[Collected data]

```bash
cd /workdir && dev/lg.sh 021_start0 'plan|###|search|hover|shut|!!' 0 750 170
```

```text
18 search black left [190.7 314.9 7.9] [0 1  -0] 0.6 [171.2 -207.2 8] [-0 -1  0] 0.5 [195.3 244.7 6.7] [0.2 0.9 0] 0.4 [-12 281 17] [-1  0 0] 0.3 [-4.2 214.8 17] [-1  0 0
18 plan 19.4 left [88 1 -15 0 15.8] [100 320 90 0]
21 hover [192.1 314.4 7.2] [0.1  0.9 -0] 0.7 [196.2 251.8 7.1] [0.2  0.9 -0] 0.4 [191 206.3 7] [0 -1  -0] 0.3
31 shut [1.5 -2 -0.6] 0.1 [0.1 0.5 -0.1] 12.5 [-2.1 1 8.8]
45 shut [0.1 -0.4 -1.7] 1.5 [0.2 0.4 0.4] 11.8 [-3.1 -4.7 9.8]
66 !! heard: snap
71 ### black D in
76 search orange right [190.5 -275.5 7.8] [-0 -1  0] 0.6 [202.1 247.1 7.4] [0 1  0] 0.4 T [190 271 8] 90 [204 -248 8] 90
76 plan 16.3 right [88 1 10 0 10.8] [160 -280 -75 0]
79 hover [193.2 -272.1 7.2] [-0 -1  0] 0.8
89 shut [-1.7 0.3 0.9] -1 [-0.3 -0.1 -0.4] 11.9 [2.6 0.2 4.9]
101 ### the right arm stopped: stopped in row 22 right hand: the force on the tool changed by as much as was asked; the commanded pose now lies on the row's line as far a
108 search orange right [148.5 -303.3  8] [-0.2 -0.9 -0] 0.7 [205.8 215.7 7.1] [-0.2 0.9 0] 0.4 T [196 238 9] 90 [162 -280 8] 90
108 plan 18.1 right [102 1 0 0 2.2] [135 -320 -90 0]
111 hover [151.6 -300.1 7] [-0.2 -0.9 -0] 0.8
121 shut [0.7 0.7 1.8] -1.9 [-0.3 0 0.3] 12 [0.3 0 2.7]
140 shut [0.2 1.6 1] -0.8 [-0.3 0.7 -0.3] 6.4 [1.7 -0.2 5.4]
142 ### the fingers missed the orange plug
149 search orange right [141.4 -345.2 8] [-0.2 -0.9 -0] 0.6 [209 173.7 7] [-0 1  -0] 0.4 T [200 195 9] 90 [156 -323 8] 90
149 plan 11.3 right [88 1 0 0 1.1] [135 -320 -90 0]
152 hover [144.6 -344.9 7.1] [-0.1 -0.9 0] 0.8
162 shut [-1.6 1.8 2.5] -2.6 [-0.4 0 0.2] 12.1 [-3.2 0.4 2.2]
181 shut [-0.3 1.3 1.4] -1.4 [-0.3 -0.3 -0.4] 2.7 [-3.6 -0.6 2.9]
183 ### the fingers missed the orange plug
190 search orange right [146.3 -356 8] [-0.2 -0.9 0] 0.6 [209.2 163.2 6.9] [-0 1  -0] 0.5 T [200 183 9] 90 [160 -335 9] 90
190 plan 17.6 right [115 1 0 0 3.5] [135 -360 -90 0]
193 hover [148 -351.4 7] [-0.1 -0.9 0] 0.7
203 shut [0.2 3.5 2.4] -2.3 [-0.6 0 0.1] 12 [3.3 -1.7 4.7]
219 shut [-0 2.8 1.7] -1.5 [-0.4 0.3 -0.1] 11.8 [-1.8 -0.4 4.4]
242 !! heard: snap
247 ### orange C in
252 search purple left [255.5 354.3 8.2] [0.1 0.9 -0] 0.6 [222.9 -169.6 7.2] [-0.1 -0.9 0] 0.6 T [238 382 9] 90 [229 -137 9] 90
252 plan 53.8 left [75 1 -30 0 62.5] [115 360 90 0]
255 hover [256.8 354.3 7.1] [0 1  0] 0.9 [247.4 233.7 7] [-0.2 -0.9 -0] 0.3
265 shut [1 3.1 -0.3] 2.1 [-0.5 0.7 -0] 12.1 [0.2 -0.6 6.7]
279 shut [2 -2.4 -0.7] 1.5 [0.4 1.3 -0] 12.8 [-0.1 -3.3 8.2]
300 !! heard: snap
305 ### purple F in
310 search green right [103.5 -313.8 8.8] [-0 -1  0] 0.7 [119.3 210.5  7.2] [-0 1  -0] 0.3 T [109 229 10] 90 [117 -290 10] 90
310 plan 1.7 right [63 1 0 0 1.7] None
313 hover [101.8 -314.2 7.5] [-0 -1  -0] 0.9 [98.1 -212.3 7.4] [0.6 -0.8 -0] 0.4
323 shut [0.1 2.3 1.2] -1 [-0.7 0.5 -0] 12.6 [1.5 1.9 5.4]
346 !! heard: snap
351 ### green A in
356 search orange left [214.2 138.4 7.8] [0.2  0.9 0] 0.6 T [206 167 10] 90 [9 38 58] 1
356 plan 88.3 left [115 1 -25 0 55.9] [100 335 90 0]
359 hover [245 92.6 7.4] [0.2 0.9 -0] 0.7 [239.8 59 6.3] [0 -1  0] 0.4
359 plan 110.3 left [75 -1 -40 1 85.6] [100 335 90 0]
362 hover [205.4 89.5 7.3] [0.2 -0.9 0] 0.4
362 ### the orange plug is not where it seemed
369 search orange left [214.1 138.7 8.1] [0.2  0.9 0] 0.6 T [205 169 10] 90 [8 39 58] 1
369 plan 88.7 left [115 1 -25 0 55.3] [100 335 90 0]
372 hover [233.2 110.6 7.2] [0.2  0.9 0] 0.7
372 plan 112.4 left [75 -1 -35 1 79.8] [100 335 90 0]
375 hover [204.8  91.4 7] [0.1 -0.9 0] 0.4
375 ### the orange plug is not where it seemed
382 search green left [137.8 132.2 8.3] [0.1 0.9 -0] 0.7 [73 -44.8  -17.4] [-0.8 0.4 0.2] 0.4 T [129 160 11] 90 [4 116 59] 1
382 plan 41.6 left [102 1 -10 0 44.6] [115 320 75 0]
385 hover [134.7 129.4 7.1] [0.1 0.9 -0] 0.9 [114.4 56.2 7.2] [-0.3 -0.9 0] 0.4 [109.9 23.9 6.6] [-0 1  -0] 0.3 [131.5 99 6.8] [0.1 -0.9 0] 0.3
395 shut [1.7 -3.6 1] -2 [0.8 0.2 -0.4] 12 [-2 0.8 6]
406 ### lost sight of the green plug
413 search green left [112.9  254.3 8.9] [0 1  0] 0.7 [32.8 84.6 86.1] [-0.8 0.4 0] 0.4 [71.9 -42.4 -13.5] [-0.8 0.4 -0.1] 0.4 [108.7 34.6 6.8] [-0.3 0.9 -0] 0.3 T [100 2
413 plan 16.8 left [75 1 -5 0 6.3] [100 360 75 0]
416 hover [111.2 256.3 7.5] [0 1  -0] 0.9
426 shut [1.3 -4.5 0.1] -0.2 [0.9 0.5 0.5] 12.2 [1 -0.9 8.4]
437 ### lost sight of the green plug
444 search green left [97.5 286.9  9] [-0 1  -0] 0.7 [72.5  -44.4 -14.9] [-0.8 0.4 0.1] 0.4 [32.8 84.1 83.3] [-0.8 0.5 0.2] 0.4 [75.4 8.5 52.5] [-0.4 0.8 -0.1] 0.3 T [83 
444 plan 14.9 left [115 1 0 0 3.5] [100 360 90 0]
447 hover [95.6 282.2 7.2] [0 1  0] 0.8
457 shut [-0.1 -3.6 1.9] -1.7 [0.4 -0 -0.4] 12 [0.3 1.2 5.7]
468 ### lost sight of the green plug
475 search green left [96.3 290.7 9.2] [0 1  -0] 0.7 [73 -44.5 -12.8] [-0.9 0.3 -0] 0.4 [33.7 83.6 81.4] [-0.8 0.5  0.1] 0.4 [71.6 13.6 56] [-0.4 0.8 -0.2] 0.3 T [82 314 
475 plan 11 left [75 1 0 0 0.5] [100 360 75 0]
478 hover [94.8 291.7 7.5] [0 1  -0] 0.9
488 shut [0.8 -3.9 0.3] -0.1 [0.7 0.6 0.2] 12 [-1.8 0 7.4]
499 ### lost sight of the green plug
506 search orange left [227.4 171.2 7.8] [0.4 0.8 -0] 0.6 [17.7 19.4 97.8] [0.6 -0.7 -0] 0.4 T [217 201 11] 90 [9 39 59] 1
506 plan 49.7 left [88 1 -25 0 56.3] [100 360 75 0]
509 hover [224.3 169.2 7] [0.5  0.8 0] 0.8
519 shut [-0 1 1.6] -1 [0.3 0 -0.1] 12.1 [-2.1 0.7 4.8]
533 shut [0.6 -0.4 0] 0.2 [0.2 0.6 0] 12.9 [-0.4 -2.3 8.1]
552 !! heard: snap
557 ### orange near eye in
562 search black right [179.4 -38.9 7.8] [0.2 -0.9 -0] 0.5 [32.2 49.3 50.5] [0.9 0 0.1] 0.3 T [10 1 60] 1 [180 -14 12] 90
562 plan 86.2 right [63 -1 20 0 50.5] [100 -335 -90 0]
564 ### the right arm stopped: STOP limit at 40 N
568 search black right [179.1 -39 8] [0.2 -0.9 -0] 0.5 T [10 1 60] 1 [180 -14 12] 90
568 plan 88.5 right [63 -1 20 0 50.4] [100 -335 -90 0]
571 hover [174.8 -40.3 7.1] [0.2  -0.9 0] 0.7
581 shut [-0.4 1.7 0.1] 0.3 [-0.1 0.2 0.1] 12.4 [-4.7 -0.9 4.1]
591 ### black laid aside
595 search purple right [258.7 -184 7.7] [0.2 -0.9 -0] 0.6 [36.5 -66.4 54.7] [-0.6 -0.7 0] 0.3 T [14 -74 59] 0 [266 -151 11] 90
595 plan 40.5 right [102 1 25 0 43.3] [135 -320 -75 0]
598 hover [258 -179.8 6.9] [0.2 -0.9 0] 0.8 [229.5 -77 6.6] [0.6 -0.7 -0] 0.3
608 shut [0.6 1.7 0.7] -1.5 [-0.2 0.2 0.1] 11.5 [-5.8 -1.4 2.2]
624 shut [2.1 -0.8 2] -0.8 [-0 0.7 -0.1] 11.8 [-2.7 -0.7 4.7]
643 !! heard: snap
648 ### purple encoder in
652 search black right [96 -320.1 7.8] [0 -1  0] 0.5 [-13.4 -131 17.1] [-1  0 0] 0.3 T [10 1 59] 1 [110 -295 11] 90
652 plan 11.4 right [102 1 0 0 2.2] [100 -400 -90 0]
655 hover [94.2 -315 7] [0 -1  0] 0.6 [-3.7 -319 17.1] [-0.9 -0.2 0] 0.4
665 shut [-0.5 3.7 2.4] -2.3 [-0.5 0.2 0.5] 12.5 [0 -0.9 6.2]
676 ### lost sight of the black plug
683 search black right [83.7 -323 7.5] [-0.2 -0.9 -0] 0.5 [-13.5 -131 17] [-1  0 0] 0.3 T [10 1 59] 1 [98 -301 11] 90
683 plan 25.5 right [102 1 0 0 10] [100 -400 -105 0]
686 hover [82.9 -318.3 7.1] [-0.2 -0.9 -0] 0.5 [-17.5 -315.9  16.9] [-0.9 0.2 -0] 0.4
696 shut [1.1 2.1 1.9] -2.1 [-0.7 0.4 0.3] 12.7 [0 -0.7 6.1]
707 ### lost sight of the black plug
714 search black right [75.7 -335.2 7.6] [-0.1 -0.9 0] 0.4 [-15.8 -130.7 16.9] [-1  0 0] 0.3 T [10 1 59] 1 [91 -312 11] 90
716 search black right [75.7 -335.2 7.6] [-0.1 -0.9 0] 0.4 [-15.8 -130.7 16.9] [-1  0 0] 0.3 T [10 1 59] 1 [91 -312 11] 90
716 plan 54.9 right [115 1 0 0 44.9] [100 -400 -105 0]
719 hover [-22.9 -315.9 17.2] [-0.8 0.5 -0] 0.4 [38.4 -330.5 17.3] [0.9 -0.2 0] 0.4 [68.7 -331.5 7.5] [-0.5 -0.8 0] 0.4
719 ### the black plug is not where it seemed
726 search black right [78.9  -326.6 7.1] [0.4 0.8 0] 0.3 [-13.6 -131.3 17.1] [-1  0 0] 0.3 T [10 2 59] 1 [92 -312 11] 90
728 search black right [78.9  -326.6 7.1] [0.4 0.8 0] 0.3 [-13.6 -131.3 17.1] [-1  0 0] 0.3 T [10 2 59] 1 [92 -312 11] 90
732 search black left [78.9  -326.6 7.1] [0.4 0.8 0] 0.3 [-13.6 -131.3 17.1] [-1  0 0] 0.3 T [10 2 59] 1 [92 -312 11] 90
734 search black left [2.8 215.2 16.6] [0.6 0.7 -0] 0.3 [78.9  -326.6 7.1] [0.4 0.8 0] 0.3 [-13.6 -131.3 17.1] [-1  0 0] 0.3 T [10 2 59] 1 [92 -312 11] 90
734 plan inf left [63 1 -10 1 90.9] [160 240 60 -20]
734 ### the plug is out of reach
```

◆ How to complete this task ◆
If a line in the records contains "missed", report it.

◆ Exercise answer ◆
142 ### the fingers missed the orange plug
183 ### the fingers missed the orange plug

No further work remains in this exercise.